Nous recevons notre béret souvenir, il file rejoindre ses amis venus l’attendre et moi je file saluer Alex l’organisateur avant de repartir chez moi. Même s’il y a des douches évidemment et un repas prévus, il est 7h du matin et j’ai vraiment envie de tenter le coup d’être rentrée chez moi pour le déjeuner. J’ai en tête de partir tout de suite, de m’arrêter prendre un petit déj en route et de m’arrêter si le besoin s’en fait sentir. 2 croissants, un cappuccino, un jus d’orange et 30 minutes de sieste plus tard, je suis chez moi sous la douche, juste heureuse de la nuit que je viens de passer. Ok le chrono n’est pas du tout au rendez-vous, oui j’aurais pu largement courir un peu sur la deuxième partie quand la forme est revenue pour finir plus tôt mais franchement à quoi bon ? L’humain est tellement plus important que des chiffres alignés qui ne veulent pas dire grand-chose de toute façon.
PS : pour compléter mon texte avec des considérations plus terre à terre, j’ai trouvé le parcours vraiment sympa, nettement plus que celui de la Saintexpress pour comparer avec un autre trail nocturne de la même distance très connu. Pas trop de parties techniques, juste ce qu’il faut pour que les débutants sortent de leur zone de confort et pour réveiller les expérimentés. Seule petite inquiétude pour les lieux qui abritent les bases de vie, si la course monte en puissance l’année prochaine (et c’est tout le mal que je lui souhaite) il faudra très certainement changer de lieux pour plus de confort. Moi j’étais en fin de peloton, donc tout s’est très bien passé mais pour la masse de milieu de peloton, si on monte à plus de 1000 participants il faudra voir plus grand. Parcours super bien balisé, je n’ai pas eu une seconde d’hésitation pendant toute ma balade, même quand je courais (parce que oui j’ai couru un peu au début !). Très peu de bitume finalement en proportion, hormis évidemment lors des traversées de village et dans Oyonnax pour rejoindre la ligne d’arrivée. Je ne peux évidemment pas parler de la première moitié du 80km que je n’ai pas fait.

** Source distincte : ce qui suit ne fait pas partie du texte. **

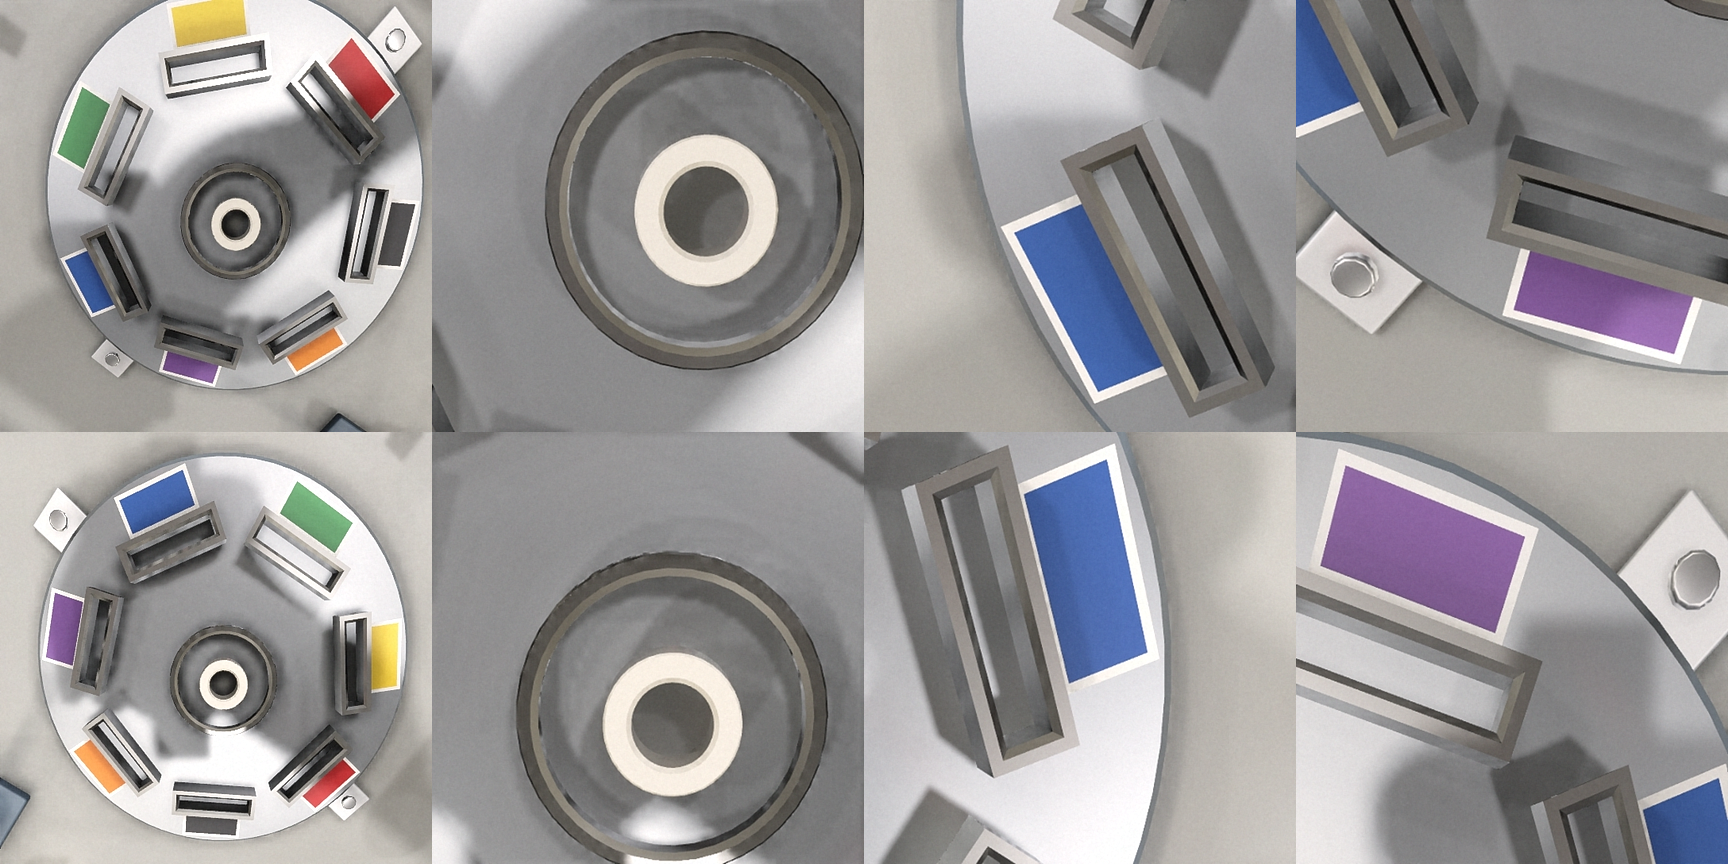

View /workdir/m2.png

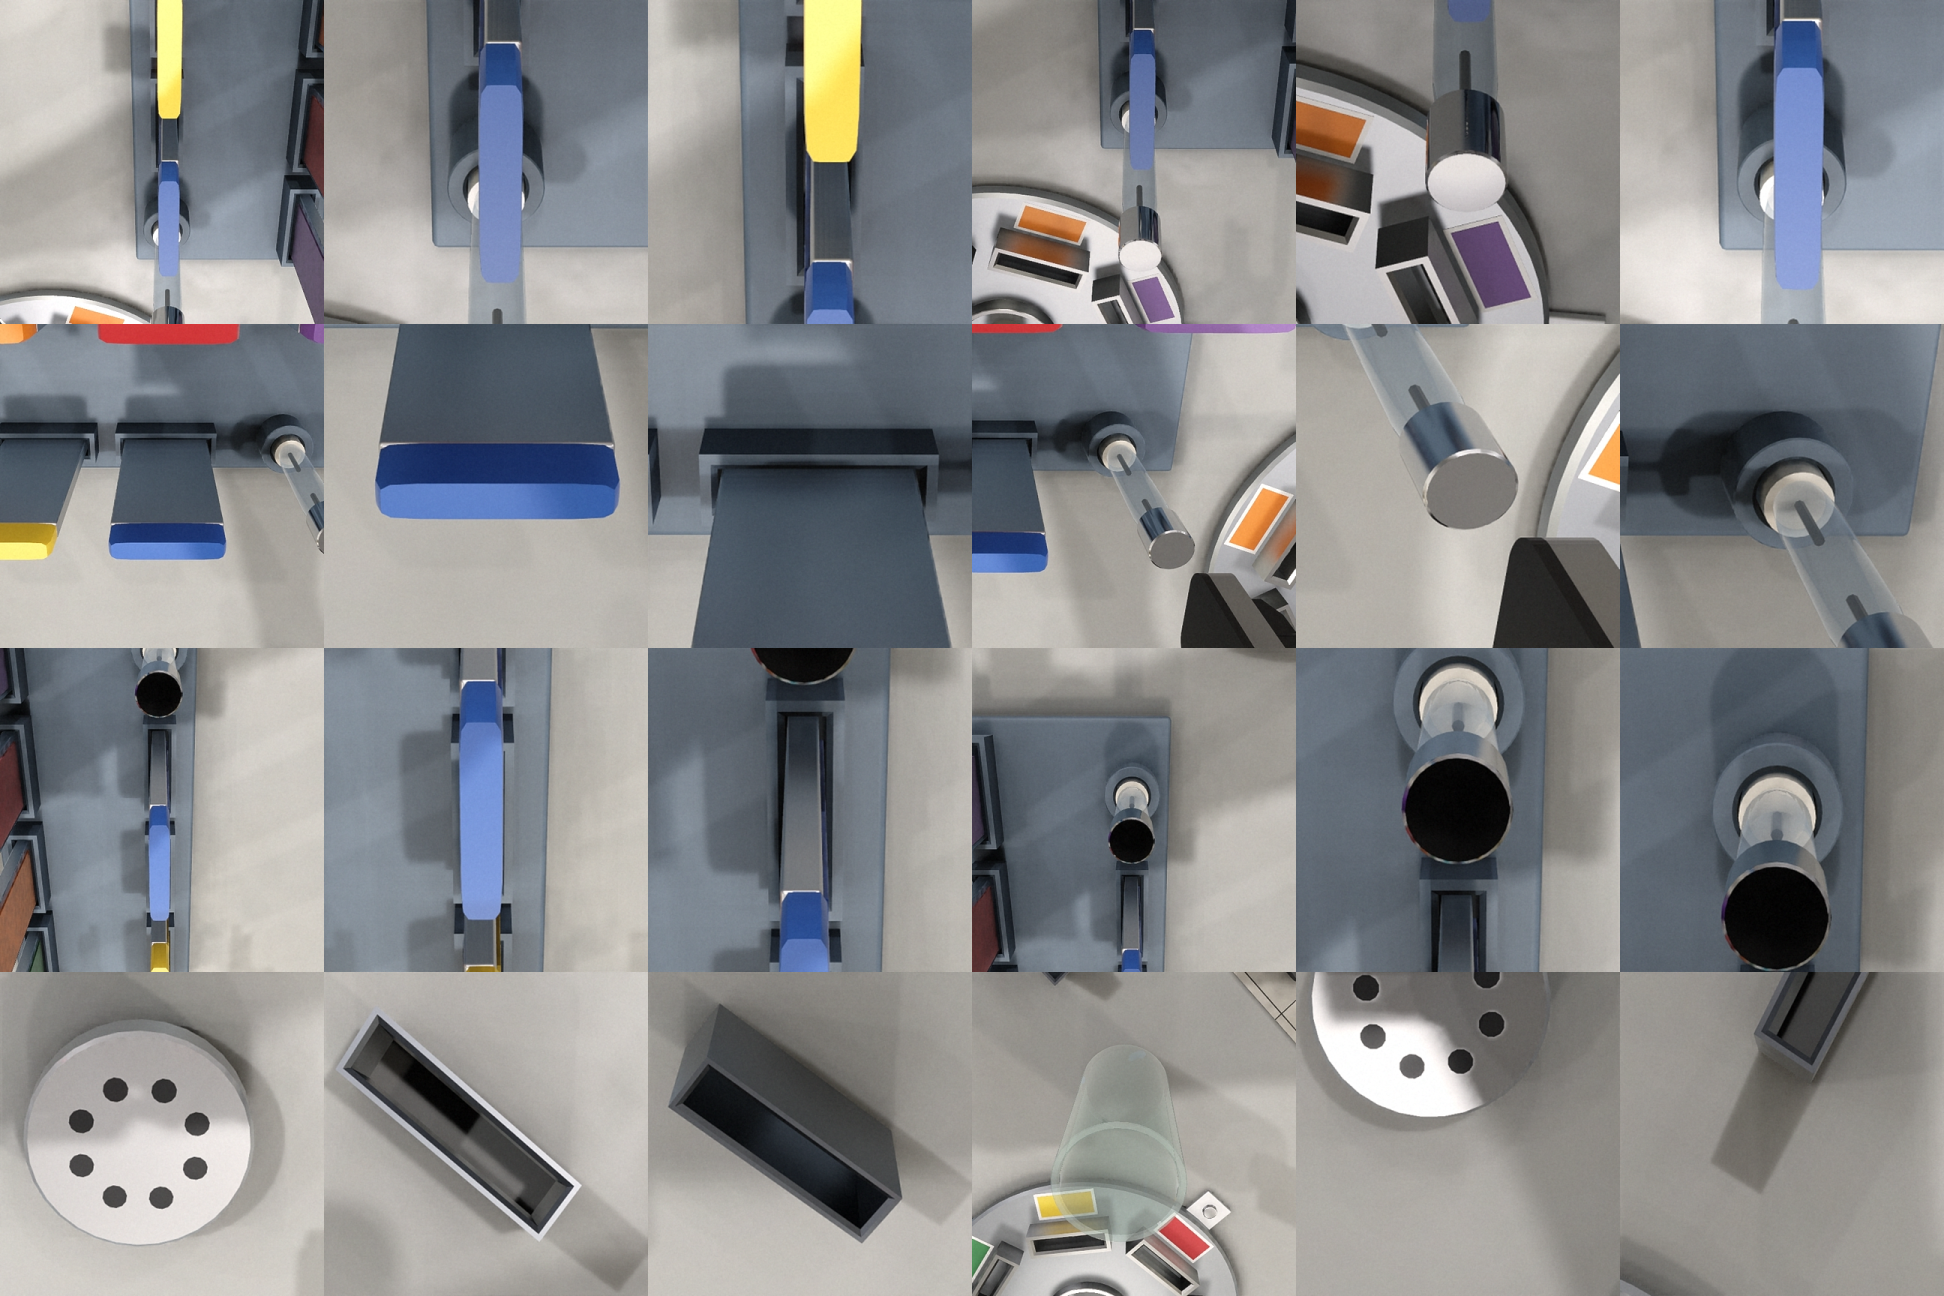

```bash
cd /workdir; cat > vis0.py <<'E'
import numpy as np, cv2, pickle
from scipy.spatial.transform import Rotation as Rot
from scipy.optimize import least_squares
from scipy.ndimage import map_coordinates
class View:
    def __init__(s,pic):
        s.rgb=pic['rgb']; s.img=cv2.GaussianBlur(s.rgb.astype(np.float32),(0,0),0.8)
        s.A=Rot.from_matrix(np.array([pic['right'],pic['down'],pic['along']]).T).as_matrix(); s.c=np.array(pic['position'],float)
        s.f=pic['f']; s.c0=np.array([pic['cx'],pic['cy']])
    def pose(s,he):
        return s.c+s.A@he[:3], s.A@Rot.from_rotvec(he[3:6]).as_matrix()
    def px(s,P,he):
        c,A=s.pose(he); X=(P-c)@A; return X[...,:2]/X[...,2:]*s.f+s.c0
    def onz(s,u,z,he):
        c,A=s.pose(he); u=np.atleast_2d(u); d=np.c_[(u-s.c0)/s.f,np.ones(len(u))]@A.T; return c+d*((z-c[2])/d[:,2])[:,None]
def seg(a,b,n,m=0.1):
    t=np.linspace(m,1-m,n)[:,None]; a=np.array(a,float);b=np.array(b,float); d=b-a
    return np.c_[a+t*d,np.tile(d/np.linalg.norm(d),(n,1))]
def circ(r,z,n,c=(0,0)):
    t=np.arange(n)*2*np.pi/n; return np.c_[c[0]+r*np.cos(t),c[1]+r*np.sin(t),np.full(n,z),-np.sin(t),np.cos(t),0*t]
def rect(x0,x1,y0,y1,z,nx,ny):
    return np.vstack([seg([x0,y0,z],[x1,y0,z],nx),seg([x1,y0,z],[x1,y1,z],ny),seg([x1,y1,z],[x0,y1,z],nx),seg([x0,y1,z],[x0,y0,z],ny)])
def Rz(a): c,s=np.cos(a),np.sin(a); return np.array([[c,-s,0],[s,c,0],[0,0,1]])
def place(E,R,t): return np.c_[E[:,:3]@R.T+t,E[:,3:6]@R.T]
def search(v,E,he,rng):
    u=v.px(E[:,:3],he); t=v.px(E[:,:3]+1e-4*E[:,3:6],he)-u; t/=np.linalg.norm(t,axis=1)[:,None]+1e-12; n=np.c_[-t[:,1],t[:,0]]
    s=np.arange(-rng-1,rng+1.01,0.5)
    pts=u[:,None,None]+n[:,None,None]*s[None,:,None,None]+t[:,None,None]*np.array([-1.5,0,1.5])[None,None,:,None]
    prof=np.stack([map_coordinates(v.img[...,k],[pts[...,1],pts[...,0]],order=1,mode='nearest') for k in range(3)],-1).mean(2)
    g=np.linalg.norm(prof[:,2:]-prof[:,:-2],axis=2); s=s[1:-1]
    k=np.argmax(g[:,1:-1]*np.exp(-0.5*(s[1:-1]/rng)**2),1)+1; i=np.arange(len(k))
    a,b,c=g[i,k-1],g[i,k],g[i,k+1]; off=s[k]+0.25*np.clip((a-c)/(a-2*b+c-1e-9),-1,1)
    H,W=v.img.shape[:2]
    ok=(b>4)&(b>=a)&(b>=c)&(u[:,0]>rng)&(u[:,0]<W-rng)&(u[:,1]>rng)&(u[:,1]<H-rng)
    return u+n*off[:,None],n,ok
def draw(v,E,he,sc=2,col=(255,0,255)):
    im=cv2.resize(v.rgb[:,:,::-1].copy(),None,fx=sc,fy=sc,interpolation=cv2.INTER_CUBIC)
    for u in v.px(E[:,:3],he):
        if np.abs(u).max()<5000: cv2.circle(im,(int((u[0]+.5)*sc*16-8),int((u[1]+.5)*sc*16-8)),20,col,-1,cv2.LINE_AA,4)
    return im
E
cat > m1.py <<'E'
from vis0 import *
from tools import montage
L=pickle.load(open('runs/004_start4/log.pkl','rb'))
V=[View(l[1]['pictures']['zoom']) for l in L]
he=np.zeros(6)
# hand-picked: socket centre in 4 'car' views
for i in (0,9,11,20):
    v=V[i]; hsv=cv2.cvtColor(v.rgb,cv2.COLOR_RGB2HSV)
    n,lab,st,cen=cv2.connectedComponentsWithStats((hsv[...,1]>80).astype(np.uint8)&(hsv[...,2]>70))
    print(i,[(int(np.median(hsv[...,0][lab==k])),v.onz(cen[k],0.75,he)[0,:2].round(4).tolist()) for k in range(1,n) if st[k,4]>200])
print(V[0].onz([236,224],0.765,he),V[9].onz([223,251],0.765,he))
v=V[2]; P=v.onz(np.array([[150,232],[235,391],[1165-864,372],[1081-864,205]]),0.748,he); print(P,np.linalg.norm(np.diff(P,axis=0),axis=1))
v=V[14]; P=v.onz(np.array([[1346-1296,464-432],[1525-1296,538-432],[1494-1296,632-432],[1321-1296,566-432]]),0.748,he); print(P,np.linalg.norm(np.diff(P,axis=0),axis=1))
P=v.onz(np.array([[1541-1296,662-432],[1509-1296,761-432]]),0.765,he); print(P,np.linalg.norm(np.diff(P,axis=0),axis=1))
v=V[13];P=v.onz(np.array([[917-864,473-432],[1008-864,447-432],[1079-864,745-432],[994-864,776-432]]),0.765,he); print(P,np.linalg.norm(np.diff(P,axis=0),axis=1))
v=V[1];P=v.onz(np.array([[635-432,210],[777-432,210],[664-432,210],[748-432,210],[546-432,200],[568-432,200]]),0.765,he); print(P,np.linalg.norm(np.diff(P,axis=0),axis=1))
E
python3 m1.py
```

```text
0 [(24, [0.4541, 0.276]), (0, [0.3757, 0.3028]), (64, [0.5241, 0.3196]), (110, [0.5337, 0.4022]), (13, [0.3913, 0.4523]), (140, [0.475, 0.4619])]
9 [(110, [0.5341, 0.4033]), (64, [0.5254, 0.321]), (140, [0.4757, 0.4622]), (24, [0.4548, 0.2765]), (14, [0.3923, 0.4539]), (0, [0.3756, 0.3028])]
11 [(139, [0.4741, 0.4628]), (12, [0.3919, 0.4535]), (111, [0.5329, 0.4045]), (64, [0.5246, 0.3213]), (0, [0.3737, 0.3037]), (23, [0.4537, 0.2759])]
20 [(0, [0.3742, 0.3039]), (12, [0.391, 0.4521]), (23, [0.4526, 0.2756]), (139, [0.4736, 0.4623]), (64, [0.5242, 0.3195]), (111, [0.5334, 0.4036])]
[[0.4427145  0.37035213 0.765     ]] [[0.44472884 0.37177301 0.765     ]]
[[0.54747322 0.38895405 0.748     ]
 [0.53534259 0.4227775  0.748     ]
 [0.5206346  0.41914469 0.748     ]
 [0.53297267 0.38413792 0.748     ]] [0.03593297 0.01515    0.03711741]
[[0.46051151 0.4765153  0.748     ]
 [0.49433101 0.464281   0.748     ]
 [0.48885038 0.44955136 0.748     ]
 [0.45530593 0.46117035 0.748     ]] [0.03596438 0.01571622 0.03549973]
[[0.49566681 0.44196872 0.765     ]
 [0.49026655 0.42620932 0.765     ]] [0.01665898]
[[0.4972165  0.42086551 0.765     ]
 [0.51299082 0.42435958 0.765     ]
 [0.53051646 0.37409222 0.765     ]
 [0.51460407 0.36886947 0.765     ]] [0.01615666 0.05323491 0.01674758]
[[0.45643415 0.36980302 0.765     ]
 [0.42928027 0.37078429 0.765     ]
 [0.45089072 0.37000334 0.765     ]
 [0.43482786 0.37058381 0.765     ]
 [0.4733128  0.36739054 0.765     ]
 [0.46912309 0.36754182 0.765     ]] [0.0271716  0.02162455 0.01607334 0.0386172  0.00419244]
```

Alors pour ça, je laisse la parole à Alex alias Casquette Verte qui a gagné le 80, ce sera plus simple. « Il y a proportionnellement plus de bitume sur la première partie que sur la deuxième, aucun doute mais ce sont de « bons kms ». Parfois sur certaines courses, on sent que l’orga a absolument voulu éviter la route et pour ça elle nous envoie à travers champs, ce qui n’est pas du tout fait pour courir et peut même s’avérer dangereux. Là le tracé semble couler de source, puisque le choix a été fait de partir de Bourg en Bresse pour la symbolique, donc ça ne m’a pas gêné plus que ça finalement. Question horaire dans l’absolu j’ai presque regretté le départ aussi tardif, 2h plus tôt et en plus on avait la vue en montant dans le maquis, ça pourrait aussi être super sympa pour tous ceux qui sont pas du coin ».